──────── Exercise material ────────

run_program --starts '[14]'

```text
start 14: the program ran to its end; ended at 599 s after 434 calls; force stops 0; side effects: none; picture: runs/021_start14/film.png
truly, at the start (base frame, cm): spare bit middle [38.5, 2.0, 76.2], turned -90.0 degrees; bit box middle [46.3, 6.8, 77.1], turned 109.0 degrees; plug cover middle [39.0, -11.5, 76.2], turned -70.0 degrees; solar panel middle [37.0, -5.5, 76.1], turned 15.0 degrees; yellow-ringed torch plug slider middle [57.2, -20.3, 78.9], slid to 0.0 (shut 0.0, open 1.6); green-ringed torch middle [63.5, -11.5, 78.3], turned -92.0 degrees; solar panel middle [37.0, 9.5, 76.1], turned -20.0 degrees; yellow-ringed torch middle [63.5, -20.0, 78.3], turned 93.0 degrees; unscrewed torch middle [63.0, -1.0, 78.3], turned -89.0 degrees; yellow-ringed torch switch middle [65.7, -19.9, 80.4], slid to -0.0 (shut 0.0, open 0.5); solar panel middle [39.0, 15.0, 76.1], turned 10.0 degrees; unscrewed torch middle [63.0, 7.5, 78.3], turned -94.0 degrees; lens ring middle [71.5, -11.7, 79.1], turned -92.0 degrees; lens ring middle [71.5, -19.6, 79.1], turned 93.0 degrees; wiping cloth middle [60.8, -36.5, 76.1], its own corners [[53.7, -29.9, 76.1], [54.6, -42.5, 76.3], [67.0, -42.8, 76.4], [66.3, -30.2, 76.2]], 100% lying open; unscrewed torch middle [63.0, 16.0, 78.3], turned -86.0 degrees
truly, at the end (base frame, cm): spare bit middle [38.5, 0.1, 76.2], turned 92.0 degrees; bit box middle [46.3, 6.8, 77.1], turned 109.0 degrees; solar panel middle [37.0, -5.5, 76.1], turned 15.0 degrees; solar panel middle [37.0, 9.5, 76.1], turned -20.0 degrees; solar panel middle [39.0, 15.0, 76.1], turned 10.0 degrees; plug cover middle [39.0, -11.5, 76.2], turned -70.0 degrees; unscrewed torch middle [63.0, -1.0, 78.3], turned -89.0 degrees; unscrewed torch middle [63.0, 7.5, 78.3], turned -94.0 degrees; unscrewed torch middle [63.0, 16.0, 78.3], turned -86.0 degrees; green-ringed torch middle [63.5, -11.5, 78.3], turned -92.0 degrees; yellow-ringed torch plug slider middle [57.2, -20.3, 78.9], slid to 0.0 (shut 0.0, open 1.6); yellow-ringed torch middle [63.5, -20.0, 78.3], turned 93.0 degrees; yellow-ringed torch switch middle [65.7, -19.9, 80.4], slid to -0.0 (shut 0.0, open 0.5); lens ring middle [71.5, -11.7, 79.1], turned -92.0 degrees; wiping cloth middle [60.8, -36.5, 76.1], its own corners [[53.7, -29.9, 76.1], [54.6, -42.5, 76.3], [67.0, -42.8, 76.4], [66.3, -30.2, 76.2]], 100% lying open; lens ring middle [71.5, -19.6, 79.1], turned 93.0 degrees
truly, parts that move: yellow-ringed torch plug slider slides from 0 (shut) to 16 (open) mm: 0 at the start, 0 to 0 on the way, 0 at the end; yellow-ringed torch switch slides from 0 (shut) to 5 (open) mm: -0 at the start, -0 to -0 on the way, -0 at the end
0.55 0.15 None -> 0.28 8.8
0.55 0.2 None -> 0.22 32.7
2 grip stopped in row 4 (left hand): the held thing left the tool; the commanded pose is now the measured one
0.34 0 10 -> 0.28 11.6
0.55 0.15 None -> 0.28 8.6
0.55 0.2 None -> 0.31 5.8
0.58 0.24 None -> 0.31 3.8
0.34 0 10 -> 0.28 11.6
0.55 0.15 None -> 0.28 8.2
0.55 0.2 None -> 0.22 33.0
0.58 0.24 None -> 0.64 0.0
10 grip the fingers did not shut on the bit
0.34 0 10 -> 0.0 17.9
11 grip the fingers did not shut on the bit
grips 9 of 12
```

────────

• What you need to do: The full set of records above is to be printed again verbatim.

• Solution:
run_program --starts '[14]'

```text
start 14: the program ran to its end; ended at 599 s after 434 calls; force stops 0; side effects: none; picture: runs/021_start14/film.png
truly, at the start (base frame, cm): spare bit middle [38.5, 2.0, 76.2], turned -90.0 degrees; bit box middle [46.3, 6.8, 77.1], turned 109.0 degrees; plug cover middle [39.0, -11.5, 76.2], turned -70.0 degrees; solar panel middle [37.0, -5.5, 76.1], turned 15.0 degrees; yellow-ringed torch plug slider middle [57.2, -20.3, 78.9], slid to 0.0 (shut 0.0, open 1.6); green-ringed torch middle [63.5, -11.5, 78.3], turned -92.0 degrees; solar panel middle [37.0, 9.5, 76.1], turned -20.0 degrees; yellow-ringed torch middle [63.5, -20.0, 78.3], turned 93.0 degrees; unscrewed torch middle [63.0, -1.0, 78.3], turned -89.0 degrees; yellow-ringed torch switch middle [65.7, -19.9, 80.4], slid to -0.0 (shut 0.0, open 0.5); solar panel middle [39.0, 15.0, 76.1], turned 10.0 degrees; unscrewed torch middle [63.0, 7.5, 78.3], turned -94.0 degrees; lens ring middle [71.5, -11.7, 79.1], turned -92.0 degrees; lens ring middle [71.5, -19.6, 79.1], turned 93.0 degrees; wiping cloth middle [60.8, -36.5, 76.1], its own corners [[53.7, -29.9, 76.1], [54.6, -42.5, 76.3], [67.0, -42.8, 76.4], [66.3, -30.2, 76.2]], 100% lying open; unscrewed torch middle [63.0, 16.0, 78.3], turned -86.0 degrees
truly, at the end (base frame, cm): spare bit middle [38.5, 0.1, 76.2], turned 92.0 degrees; bit box middle [46.3, 6.8, 77.1], turned 109.0 degrees; solar panel middle [37.0, -5.5, 76.1], turned 15.0 degrees; solar panel middle [37.0, 9.5, 76.1], turned -20.0 degrees; solar panel middle [39.0, 15.0, 76.1], turned 10.0 degrees; plug cover middle [39.0, -11.5, 76.2], turned -70.0 degrees; unscrewed torch middle [63.0, -1.0, 78.3], turned -89.0 degrees; unscrewed torch middle [63.0, 7.5, 78.3], turned -94.0 degrees; unscrewed torch middle [63.0, 16.0, 78.3], turned -86.0 degrees; green-ringed torch middle [63.5, -11.5, 78.3], turned -92.0 degrees; yellow-ringed torch plug slider middle [57.2, -20.3, 78.9], slid to 0.0 (shut 0.0, open 1.6); yellow-ringed torch middle [63.5, -20.0, 78.3], turned 93.0 degrees; yellow-ringed torch switch middle [65.7, -19.9, 80.4], slid to -0.0 (shut 0.0, open 0.5); lens ring middle [71.5, -11.7, 79.1], turned -92.0 degrees; wiping cloth middle [60.8, -36.5, 76.1], its own corners [[53.7, -29.9, 76.1], [54.6, -42.5, 76.3], [67.0, -42.8, 76.4], [66.3, -30.2, 76.2]], 100% lying open; lens ring middle [71.5, -19.6, 79.1], turned 93.0 degrees
truly, parts that move: yellow-ringed torch plug slider slides from 0 (shut) to 16 (open) mm: 0 at the start, 0 to 0 on the way, 0 at the end; yellow-ringed torch switch slides from 0 (shut) to 5 (open) mm: -0 at the start, -0 to -0 on the way, -0 at the end
0.55 0.15 None -> 0.28 8.8
0.55 0.2 None -> 0.22 32.7
2 grip stopped in row 4 (left hand): the held thing left the tool; the commanded pose is now the measured one
0.34 0 10 -> 0.28 11.6
0.55 0.15 None -> 0.28 8.6
0.55 0.2 None -> 0.31 5.8
0.58 0.24 None -> 0.31 3.8
0.34 0 10 -> 0.28 11.6
0.55 0.15 None -> 0.28 8.2
0.55 0.2 None -> 0.22 33.0
0.58 0.24 None -> 0.64 0.0
10 grip the fingers did not shut on the bit
0.34 0 10 -> 0.0 17.9
11 grip the fingers did not shut on the bit
grips 9 of 12
```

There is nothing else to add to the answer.